Word embedding, a high-dimensional (HD) numerical representation of words generated by machine learning models, has been used for different natural language processing tasks, e.g., translation between two languages. Recently, there has been an increasing trend of transforming the HD embeddings into a latent space (e.g., via autoencoders) for further tasks, exploiting various merits the latent representations could bring. To preserve the embeddings' quality, these works often map the embeddings into an even higher-dimensional latent space, making the already complicated embeddings even less interpretable and consuming more storage space. In this work, we borrow the idea of VAE to regularize the HD latent space. Our regularization implicitly condenses information from the HD latent space into a much lower-dimensional space, thus compressing the embeddings. We also show that each dimension of our regularized latent space is more semantically salient, and validate our assertion by interactively probing the encoding-level of user-proposed semantics in the dimensions. To the end, we design a visual analytics system to monitor the regularization process, explore the HD latent space, and interpret latent dimensions' semantics. We validate the effectiveness of our embedding regularization and interpretation approach through both quantitative and qualitative evaluations.
Paper Structure (33 sections, 1 equation, 13 figures, 2 tables)

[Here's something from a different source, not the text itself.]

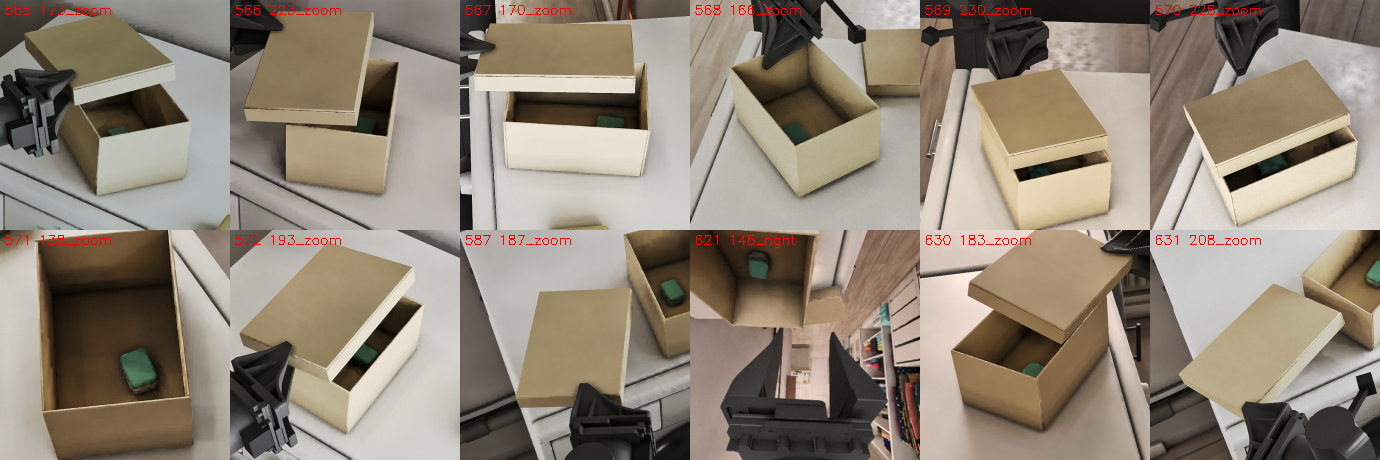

This paper contains 33 sections, 1 equation, 13 figures, 2 tables.

Figures (13)

  • Figure 1: (a) AE encodes each instance into a latent vector, i.e., 3 scalars here, since the latent space is in 3D. (b) VAE encodes each instance into a set of Gaussian distributions (each is parameterized by a mean and a variance value). A latent vector is then sampled from them.
  • Figure 2: LNMap mohiuddin2020lnmap aligns two languages' embeddings (200k English and Spanish words) by (1) transferring each into a latent space through an AE and (2) aligning the two AEs' latent space. The input and latent space have 300 and 350 dimensions respectively.
  • Figure 3: (a) Probing the encoding-level of the gender semantics (represented by man-woman) in the first latent dimension. (b) $(\theta{+}\phi){/}2$ denotes the encoding-level of gender semantics in the dimension.
  • Figure 4: Our system consists of four views, (a) the Model Evolution View presents five training dynamics reflecting embeddings' quality and regularization scale, (b) the Dimension Exploration View employs a zoomable PCP and customized glyphs to present latent dimensions, allowing users to probe the encoding-level of individual dimensions, (c) the Projection, and (d) Word Cloud View disclose details of the selected dimension (e.g., semantics extension, latent space density) and relate it to the words' semantics.
  • Figure 5: A glyph reflects the angle between the directions of the semantics (black) and regressed direction (red). The glyph's radius encodes the extent of the samples along the regressed direction. (a) and (b) represent useful and deprecated dimensions, respectively.